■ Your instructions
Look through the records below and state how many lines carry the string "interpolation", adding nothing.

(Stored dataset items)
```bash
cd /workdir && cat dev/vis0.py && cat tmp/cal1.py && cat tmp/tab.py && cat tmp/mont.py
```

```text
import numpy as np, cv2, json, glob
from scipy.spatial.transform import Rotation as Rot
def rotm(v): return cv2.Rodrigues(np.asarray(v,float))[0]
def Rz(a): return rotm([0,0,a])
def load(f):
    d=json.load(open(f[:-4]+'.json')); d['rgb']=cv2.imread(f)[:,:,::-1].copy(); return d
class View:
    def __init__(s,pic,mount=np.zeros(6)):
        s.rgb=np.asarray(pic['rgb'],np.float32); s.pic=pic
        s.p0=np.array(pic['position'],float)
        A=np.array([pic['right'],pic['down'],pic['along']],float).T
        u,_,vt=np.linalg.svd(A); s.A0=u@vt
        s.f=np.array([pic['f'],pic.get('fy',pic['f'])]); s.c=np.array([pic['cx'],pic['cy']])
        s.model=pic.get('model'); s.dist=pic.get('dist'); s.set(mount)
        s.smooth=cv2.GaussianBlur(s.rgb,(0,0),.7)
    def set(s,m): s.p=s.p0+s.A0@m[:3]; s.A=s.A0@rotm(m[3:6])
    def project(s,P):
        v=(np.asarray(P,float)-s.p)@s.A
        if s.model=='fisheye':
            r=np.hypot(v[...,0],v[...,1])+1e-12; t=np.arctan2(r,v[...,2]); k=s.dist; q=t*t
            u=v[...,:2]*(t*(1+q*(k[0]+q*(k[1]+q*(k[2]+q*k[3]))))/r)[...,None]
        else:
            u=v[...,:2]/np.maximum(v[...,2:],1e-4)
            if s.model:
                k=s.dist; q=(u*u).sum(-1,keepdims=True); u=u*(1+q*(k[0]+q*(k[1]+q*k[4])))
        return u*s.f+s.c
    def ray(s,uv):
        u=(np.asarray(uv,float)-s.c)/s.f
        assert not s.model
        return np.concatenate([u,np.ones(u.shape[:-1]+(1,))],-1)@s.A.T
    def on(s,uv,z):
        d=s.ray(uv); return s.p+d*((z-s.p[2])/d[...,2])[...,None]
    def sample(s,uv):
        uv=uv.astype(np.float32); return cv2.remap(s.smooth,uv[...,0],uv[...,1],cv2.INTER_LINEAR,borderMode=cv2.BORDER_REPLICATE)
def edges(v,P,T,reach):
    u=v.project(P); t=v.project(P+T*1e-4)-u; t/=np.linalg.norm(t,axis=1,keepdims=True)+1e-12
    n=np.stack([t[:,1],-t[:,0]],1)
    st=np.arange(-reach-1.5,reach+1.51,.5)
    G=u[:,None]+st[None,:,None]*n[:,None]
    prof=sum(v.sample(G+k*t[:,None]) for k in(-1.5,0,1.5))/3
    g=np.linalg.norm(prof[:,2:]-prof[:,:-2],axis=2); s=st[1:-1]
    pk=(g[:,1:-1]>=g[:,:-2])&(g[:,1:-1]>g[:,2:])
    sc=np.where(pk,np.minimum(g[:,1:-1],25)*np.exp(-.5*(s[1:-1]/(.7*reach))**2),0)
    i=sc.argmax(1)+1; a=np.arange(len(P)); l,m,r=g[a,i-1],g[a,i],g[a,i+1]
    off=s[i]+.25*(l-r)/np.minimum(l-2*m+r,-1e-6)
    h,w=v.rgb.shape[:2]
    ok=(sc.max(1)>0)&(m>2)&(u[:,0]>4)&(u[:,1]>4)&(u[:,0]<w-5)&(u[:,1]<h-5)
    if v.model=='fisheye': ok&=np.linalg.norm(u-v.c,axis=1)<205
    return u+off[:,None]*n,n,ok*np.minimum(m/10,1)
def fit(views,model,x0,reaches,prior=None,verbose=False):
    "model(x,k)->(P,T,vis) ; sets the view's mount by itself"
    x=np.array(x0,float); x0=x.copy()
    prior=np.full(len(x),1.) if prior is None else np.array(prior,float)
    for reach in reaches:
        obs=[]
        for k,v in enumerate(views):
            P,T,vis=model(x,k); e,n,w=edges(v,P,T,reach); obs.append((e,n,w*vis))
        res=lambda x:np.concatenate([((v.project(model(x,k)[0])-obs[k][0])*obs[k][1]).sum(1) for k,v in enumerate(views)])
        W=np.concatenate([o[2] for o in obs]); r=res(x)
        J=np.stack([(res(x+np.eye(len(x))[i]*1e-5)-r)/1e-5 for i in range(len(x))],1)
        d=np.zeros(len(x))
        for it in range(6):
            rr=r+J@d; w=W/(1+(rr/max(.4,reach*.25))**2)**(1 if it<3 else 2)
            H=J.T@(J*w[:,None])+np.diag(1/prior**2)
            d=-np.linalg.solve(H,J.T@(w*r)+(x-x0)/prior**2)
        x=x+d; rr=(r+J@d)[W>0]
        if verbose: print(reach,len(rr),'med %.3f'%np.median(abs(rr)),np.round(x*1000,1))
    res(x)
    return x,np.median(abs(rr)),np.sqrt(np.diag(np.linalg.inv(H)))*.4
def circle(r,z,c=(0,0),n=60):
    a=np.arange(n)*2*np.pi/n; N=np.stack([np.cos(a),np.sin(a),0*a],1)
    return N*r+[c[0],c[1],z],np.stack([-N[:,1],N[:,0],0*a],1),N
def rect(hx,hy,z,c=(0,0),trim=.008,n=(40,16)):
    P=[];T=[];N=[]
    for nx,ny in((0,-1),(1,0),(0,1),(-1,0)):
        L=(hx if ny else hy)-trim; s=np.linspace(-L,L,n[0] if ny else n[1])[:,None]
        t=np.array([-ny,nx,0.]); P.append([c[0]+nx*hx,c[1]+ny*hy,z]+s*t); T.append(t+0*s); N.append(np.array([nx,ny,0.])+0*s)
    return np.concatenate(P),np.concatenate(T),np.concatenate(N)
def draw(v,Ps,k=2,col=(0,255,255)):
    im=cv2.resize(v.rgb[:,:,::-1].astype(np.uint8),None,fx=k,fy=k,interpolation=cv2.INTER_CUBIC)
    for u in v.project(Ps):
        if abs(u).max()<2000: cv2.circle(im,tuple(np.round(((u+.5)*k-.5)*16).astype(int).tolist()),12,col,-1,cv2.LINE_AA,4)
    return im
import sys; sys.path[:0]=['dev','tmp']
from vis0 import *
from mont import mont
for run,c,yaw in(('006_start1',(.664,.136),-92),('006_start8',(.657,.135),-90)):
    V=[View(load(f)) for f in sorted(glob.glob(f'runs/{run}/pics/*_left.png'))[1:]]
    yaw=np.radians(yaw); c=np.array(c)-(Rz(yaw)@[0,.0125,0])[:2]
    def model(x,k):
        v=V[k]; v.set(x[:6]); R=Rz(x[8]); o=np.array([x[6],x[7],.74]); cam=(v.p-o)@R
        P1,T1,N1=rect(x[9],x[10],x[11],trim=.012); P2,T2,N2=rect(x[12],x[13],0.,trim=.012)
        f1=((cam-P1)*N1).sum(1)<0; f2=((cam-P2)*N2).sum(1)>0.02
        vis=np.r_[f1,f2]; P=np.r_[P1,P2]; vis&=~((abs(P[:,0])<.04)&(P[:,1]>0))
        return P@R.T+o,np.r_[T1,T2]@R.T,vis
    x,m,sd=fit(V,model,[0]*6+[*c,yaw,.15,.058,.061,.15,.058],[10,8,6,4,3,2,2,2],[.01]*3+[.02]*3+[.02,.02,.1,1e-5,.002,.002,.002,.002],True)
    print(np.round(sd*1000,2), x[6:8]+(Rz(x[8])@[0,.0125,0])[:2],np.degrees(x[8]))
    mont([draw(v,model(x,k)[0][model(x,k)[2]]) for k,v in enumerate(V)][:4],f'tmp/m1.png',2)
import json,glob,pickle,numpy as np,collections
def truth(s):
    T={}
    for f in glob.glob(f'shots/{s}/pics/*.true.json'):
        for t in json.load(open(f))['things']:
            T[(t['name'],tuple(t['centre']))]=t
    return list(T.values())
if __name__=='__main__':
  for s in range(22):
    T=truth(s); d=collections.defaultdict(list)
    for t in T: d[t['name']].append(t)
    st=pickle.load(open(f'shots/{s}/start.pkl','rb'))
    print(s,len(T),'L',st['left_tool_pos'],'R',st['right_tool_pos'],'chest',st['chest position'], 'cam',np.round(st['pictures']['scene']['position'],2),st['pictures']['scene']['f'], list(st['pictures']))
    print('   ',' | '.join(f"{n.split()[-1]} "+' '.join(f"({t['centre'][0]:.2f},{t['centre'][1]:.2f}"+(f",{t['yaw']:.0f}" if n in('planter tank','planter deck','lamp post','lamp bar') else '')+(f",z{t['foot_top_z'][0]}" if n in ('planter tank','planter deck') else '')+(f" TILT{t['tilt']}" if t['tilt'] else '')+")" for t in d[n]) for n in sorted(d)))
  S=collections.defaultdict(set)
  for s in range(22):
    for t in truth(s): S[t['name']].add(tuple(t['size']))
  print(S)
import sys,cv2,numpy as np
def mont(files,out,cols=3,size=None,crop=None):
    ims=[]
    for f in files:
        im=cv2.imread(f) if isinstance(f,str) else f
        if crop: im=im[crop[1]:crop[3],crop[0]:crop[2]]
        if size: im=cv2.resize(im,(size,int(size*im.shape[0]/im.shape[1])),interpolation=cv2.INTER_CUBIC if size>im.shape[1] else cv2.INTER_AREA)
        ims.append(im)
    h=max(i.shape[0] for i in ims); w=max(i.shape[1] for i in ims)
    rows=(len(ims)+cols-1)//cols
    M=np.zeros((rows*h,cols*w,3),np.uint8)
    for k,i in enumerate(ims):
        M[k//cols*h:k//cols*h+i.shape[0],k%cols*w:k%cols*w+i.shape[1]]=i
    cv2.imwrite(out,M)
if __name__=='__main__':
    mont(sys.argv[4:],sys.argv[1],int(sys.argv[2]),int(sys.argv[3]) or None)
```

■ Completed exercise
2